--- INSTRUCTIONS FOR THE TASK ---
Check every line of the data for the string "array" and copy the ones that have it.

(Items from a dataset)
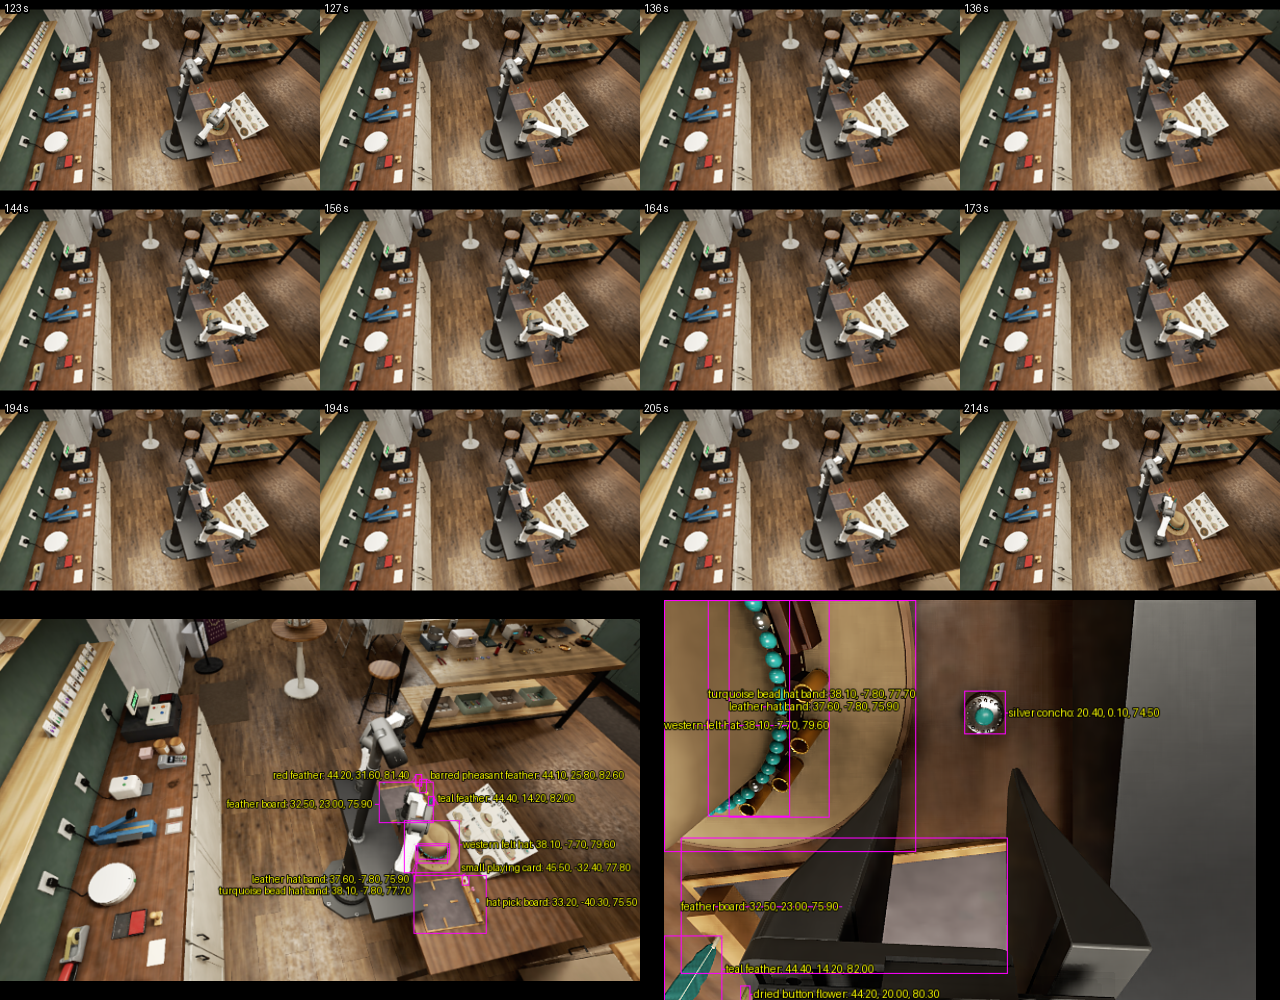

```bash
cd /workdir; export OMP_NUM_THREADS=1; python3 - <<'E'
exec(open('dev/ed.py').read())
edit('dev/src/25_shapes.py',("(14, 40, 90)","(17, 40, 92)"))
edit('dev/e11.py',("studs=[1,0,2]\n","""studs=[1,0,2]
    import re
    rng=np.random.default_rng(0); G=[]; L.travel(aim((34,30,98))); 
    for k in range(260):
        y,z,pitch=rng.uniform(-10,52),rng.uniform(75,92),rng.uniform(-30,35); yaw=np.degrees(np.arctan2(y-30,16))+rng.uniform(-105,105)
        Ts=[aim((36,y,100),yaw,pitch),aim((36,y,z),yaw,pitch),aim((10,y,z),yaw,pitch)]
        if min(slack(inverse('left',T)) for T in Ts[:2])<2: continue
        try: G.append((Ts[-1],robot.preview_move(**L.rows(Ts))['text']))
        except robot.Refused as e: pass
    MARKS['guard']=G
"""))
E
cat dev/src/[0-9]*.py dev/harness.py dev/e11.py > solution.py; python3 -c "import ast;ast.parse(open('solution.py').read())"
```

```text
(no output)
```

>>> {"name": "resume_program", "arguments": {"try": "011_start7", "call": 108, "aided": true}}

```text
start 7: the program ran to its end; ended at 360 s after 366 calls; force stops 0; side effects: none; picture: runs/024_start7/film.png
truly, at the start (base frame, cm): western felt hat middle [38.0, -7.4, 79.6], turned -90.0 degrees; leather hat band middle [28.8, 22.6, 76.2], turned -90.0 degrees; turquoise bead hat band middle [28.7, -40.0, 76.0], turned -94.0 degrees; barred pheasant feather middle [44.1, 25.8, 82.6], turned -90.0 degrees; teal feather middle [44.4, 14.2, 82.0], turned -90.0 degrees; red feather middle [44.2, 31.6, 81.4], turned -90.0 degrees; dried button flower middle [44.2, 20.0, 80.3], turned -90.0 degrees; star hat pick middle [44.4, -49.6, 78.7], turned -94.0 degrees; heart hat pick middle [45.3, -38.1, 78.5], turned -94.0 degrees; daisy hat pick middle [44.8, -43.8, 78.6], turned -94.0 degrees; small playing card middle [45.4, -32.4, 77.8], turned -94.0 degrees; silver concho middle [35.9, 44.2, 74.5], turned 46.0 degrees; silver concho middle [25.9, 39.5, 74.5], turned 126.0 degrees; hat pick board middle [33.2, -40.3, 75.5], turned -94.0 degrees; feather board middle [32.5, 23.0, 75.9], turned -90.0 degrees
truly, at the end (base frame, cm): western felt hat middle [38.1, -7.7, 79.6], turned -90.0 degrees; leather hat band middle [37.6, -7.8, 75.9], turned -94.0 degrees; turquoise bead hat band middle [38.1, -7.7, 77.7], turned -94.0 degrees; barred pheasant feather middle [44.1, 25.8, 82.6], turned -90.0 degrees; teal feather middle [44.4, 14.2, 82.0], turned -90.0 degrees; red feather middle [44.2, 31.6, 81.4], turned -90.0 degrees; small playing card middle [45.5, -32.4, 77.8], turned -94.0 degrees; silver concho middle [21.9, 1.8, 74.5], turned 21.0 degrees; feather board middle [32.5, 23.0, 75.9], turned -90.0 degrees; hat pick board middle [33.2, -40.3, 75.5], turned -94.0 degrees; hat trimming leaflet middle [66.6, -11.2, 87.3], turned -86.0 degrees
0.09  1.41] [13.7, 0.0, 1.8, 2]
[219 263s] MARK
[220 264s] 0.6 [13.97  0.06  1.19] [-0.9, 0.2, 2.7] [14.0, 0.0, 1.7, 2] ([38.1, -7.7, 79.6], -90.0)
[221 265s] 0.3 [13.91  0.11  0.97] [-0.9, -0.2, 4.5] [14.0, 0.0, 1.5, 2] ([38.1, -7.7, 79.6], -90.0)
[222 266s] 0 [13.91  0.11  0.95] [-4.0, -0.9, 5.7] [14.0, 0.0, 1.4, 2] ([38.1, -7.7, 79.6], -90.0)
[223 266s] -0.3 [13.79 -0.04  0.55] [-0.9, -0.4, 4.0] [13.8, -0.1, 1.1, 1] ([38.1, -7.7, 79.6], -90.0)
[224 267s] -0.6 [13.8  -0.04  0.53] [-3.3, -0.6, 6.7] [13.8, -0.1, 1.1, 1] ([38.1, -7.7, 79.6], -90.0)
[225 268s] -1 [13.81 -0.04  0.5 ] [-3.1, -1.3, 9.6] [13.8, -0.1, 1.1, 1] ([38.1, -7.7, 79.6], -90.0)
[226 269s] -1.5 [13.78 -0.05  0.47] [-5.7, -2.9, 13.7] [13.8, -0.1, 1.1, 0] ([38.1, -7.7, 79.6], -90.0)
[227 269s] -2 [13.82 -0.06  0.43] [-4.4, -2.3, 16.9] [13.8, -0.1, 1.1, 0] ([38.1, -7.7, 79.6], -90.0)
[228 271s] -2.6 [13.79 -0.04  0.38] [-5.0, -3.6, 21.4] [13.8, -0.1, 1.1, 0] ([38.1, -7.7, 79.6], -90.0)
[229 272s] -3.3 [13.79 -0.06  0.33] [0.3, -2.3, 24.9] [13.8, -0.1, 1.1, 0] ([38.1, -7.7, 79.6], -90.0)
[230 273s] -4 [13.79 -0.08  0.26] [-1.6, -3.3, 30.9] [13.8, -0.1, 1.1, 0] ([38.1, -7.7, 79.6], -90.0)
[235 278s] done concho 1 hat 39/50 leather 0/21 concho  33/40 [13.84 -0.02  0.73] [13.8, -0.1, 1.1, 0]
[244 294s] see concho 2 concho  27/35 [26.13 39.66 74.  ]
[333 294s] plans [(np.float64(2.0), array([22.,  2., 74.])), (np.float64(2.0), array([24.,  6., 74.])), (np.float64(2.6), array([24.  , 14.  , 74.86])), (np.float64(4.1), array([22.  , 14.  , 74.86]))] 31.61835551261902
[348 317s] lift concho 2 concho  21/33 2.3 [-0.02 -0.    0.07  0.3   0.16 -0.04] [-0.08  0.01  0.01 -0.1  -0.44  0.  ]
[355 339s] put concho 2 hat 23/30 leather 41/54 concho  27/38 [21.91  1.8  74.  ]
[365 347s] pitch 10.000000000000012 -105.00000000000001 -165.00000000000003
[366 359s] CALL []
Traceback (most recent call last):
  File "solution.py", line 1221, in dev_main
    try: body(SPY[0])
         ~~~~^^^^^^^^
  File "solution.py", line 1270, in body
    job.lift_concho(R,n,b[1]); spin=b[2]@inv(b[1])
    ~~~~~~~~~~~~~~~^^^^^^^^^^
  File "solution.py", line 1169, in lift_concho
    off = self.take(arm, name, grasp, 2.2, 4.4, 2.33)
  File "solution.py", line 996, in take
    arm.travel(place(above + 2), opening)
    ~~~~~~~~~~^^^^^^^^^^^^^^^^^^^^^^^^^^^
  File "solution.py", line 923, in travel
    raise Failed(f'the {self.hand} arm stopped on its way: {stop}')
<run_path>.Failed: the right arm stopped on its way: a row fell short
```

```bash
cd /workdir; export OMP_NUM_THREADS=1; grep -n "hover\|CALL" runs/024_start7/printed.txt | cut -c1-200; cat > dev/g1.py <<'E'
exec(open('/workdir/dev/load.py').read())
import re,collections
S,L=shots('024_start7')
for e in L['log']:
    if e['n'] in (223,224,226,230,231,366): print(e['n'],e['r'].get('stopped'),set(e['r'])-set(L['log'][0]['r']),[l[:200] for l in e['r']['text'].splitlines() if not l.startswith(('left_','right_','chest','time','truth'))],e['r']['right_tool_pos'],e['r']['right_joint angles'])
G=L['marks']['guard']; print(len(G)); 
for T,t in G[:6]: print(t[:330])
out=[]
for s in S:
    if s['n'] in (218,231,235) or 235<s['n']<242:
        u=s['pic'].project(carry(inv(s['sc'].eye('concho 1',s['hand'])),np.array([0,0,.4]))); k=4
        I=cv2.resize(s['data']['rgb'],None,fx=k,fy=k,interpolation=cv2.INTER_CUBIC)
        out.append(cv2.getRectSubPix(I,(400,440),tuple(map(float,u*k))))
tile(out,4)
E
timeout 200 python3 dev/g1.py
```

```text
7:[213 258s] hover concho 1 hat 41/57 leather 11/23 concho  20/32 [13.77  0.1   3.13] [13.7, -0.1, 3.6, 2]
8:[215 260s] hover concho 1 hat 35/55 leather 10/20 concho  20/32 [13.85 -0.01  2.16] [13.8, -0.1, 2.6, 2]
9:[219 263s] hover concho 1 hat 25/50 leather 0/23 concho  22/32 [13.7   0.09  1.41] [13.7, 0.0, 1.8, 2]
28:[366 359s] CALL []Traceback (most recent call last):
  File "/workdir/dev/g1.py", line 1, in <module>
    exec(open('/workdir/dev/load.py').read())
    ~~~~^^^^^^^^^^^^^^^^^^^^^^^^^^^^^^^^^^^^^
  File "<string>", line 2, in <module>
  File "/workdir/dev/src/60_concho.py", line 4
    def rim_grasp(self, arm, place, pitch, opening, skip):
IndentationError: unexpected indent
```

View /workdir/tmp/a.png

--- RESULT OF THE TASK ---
[333 294s] plans [(np.float64(2.0), array([22.,  2., 74.])), (np.float64(2.0), array([24.,  6., 74.])), (np.float64(2.6), array([24.  , 14.  , 74.86])), (np.float64(4.1), array([22.  , 14.  , 74.86]))] 31.61835551261902
        u=s['pic'].project(carry(inv(s['sc'].eye('concho 1',s['hand'])),np.array([0,0,.4]))); k=4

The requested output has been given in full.